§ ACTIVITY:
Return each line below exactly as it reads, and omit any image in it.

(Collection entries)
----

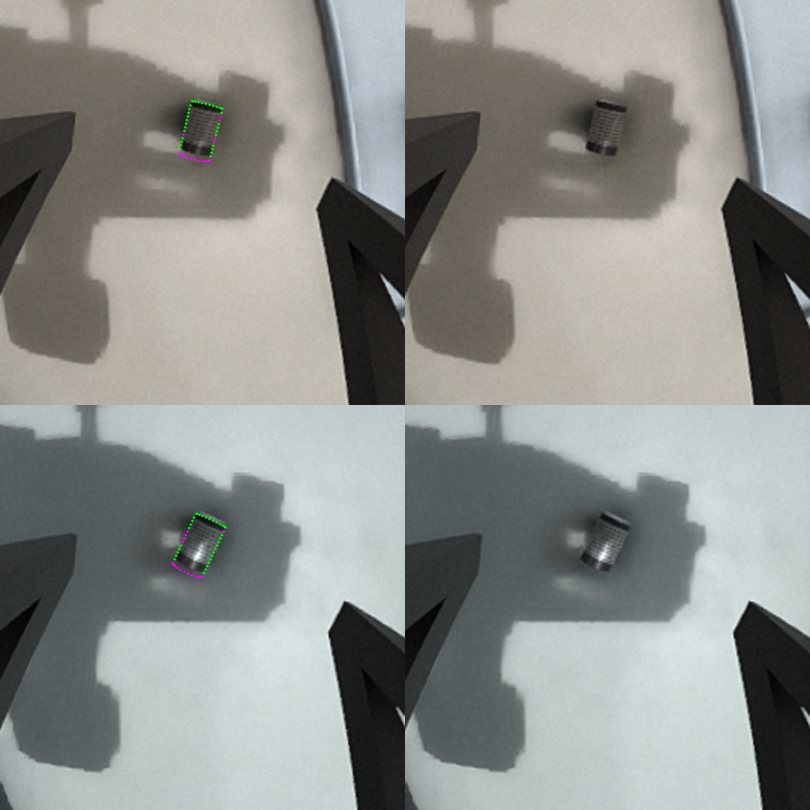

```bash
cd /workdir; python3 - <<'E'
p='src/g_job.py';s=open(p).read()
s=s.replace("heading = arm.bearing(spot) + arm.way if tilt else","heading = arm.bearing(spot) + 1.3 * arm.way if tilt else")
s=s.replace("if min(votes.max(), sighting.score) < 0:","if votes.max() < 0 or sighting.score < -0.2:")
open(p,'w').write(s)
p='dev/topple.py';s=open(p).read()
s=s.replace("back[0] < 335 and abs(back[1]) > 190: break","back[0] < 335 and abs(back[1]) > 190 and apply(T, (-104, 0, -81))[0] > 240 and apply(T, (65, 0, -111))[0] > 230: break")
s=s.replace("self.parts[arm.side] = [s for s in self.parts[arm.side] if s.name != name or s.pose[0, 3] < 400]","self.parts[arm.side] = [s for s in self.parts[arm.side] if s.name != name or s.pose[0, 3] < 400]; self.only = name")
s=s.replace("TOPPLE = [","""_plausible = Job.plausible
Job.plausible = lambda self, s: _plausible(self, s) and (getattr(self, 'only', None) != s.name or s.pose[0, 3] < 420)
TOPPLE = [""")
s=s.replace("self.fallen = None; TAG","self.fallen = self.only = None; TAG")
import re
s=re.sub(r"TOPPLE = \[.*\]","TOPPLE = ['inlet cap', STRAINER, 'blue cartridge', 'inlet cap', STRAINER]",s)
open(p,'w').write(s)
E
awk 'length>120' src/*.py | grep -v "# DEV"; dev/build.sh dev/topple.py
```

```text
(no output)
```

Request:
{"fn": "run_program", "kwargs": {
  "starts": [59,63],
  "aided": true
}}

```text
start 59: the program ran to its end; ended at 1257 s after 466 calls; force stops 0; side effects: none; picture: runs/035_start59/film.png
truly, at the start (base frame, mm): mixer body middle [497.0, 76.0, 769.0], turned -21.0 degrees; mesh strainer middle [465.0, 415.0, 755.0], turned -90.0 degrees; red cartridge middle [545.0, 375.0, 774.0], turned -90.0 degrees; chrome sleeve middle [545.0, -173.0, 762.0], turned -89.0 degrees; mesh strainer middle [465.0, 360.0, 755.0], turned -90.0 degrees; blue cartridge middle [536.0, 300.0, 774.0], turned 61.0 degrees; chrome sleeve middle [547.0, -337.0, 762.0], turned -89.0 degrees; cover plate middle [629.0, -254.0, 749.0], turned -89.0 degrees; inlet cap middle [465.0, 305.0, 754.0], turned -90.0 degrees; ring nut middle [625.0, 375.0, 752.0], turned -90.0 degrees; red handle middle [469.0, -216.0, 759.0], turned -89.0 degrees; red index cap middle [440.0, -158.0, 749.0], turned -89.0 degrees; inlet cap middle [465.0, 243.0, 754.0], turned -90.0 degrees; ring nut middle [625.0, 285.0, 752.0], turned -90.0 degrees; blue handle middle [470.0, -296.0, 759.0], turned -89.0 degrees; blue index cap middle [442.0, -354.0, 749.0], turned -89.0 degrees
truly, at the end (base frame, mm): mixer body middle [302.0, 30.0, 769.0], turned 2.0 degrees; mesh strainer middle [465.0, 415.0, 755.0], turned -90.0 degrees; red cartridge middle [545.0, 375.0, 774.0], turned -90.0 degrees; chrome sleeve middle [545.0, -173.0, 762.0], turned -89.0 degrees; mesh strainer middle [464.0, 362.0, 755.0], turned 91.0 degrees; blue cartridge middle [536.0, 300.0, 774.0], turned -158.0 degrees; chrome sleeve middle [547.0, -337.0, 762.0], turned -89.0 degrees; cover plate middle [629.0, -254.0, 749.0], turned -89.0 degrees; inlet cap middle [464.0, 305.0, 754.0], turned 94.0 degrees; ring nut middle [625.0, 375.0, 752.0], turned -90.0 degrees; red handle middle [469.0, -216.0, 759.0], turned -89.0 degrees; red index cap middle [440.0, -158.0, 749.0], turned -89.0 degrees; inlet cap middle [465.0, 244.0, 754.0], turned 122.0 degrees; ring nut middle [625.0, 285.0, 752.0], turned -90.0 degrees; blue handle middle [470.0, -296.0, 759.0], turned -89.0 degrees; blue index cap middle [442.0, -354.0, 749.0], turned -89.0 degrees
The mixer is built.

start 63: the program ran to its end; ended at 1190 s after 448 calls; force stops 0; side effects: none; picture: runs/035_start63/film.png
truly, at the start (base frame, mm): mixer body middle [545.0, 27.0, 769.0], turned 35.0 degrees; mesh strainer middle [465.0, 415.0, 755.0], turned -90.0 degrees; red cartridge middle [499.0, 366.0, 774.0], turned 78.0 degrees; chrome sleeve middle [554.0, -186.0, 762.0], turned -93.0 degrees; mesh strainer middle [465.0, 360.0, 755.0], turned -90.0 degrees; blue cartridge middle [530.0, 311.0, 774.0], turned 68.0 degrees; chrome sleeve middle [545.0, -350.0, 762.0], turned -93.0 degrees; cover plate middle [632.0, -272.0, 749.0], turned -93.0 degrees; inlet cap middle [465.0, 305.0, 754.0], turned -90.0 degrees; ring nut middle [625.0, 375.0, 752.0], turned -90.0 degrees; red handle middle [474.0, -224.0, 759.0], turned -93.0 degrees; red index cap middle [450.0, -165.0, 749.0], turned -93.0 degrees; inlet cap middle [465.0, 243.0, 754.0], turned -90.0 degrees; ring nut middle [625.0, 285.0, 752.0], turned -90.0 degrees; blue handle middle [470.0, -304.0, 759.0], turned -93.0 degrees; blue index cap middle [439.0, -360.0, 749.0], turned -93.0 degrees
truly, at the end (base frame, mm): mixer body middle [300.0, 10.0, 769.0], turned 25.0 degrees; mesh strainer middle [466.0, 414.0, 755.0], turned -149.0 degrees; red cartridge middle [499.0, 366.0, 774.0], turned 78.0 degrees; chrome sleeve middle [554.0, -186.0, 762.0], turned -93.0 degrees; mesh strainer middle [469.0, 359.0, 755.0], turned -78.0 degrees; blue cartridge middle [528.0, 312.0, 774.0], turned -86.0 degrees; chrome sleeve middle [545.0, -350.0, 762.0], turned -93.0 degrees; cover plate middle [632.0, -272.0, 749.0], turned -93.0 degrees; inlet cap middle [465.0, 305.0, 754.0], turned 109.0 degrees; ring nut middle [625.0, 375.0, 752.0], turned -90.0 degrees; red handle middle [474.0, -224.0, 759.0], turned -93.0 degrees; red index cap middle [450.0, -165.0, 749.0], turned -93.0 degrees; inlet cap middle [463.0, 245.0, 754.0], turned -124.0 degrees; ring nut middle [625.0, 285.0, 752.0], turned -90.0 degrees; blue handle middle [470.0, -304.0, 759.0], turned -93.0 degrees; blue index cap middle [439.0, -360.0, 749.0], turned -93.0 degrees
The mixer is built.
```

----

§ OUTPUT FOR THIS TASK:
```bash
cd /workdir; python3 - <<'E'
p='src/g_job.py';s=open(p).read()
s=s.replace("heading = arm.bearing(spot) + arm.way if tilt else","heading = arm.bearing(spot) + 1.3 * arm.way if tilt else")
s=s.replace("if min(votes.max(), sighting.score) < 0:","if votes.max() < 0 or sighting.score < -0.2:")
open(p,'w').write(s)
p='dev/topple.py';s=open(p).read()
s=s.replace("back[0] < 335 and abs(back[1]) > 190: break","back[0] < 335 and abs(back[1]) > 190 and apply(T, (-104, 0, -81))[0] > 240 and apply(T, (65, 0, -111))[0] > 230: break")
s=s.replace("self.parts[arm.side] = [s for s in self.parts[arm.side] if s.name != name or s.pose[0, 3] < 400]","self.parts[arm.side] = [s for s in self.parts[arm.side] if s.name != name or s.pose[0, 3] < 400]; self.only = name")
s=s.replace("TOPPLE = [","""_plausible = Job.plausible
Job.plausible = lambda self, s: _plausible(self, s) and (getattr(self, 'only', None) != s.name or s.pose[0, 3] < 420)
TOPPLE = [""")
s=s.replace("self.fallen = None; TAG","self.fallen = self.only = None; TAG")
import re
s=re.sub(r"TOPPLE = \[.*\]","TOPPLE = ['inlet cap', STRAINER, 'blue cartridge', 'inlet cap', STRAINER]",s)
open(p,'w').write(s)
E
awk 'length>120' src/*.py | grep -v "# DEV"; dev/build.sh dev/topple.py
```

```text
(no output)
```

Request:
{"fn": "run_program", "kwargs": {
  "starts": [59,63],
  "aided": true
}}

```text
start 59: the program ran to its end; ended at 1257 s after 466 calls; force stops 0; side effects: none; picture: runs/035_start59/film.png
truly, at the start (base frame, mm): mixer body middle [497.0, 76.0, 769.0], turned -21.0 degrees; mesh strainer middle [465.0, 415.0, 755.0], turned -90.0 degrees; red cartridge middle [545.0, 375.0, 774.0], turned -90.0 degrees; chrome sleeve middle [545.0, -173.0, 762.0], turned -89.0 degrees; mesh strainer middle [465.0, 360.0, 755.0], turned -90.0 degrees; blue cartridge middle [536.0, 300.0, 774.0], turned 61.0 degrees; chrome sleeve middle [547.0, -337.0, 762.0], turned -89.0 degrees; cover plate middle [629.0, -254.0, 749.0], turned -89.0 degrees; inlet cap middle [465.0, 305.0, 754.0], turned -90.0 degrees; ring nut middle [625.0, 375.0, 752.0], turned -90.0 degrees; red handle middle [469.0, -216.0, 759.0], turned -89.0 degrees; red index cap middle [440.0, -158.0, 749.0], turned -89.0 degrees; inlet cap middle [465.0, 243.0, 754.0], turned -90.0 degrees; ring nut middle [625.0, 285.0, 752.0], turned -90.0 degrees; blue handle middle [470.0, -296.0, 759.0], turned -89.0 degrees; blue index cap middle [442.0, -354.0, 749.0], turned -89.0 degrees
truly, at the end (base frame, mm): mixer body middle [302.0, 30.0, 769.0], turned 2.0 degrees; mesh strainer middle [465.0, 415.0, 755.0], turned -90.0 degrees; red cartridge middle [545.0, 375.0, 774.0], turned -90.0 degrees; chrome sleeve middle [545.0, -173.0, 762.0], turned -89.0 degrees; mesh strainer middle [464.0, 362.0, 755.0], turned 91.0 degrees; blue cartridge middle [536.0, 300.0, 774.0], turned -158.0 degrees; chrome sleeve middle [547.0, -337.0, 762.0], turned -89.0 degrees; cover plate middle [629.0, -254.0, 749.0], turned -89.0 degrees; inlet cap middle [464.0, 305.0, 754.0], turned 94.0 degrees; ring nut middle [625.0, 375.0, 752.0], turned -90.0 degrees; red handle middle [469.0, -216.0, 759.0], turned -89.0 degrees; red index cap middle [440.0, -158.0, 749.0], turned -89.0 degrees; inlet cap middle [465.0, 244.0, 754.0], turned 122.0 degrees; ring nut middle [625.0, 285.0, 752.0], turned -90.0 degrees; blue handle middle [470.0, -296.0, 759.0], turned -89.0 degrees; blue index cap middle [442.0, -354.0, 749.0], turned -89.0 degrees
The mixer is built.

start 63: the program ran to its end; ended at 1190 s after 448 calls; force stops 0; side effects: none; picture: runs/035_start63/film.png
truly, at the start (base frame, mm): mixer body middle [545.0, 27.0, 769.0], turned 35.0 degrees; mesh strainer middle [465.0, 415.0, 755.0], turned -90.0 degrees; red cartridge middle [499.0, 366.0, 774.0], turned 78.0 degrees; chrome sleeve middle [554.0, -186.0, 762.0], turned -93.0 degrees; mesh strainer middle [465.0, 360.0, 755.0], turned -90.0 degrees; blue cartridge middle [530.0, 311.0, 774.0], turned 68.0 degrees; chrome sleeve middle [545.0, -350.0, 762.0], turned -93.0 degrees; cover plate middle [632.0, -272.0, 749.0], turned -93.0 degrees; inlet cap middle [465.0, 305.0, 754.0], turned -90.0 degrees; ring nut middle [625.0, 375.0, 752.0], turned -90.0 degrees; red handle middle [474.0, -224.0, 759.0], turned -93.0 degrees; red index cap middle [450.0, -165.0, 749.0], turned -93.0 degrees; inlet cap middle [465.0, 243.0, 754.0], turned -90.0 degrees; ring nut middle [625.0, 285.0, 752.0], turned -90.0 degrees; blue handle middle [470.0, -304.0, 759.0], turned -93.0 degrees; blue index cap middle [439.0, -360.0, 749.0], turned -93.0 degrees
truly, at the end (base frame, mm): mixer body middle [300.0, 10.0, 769.0], turned 25.0 degrees; mesh strainer middle [466.0, 414.0, 755.0], turned -149.0 degrees; red cartridge middle [499.0, 366.0, 774.0], turned 78.0 degrees; chrome sleeve middle [554.0, -186.0, 762.0], turned -93.0 degrees; mesh strainer middle [469.0, 359.0, 755.0], turned -78.0 degrees; blue cartridge middle [528.0, 312.0, 774.0], turned -86.0 degrees; chrome sleeve middle [545.0, -350.0, 762.0], turned -93.0 degrees; cover plate middle [632.0, -272.0, 749.0], turned -93.0 degrees; inlet cap middle [465.0, 305.0, 754.0], turned 109.0 degrees; ring nut middle [625.0, 375.0, 752.0], turned -90.0 degrees; red handle middle [474.0, -224.0, 759.0], turned -93.0 degrees; red index cap middle [450.0, -165.0, 749.0], turned -93.0 degrees; inlet cap middle [463.0, 245.0, 754.0], turned -124.0 degrees; ring nut middle [625.0, 285.0, 752.0], turned -90.0 degrees; blue handle middle [470.0, -304.0, 759.0], turned -93.0 degrees; blue index cap middle [439.0, -360.0, 749.0], turned -93.0 degrees
The mixer is built.
```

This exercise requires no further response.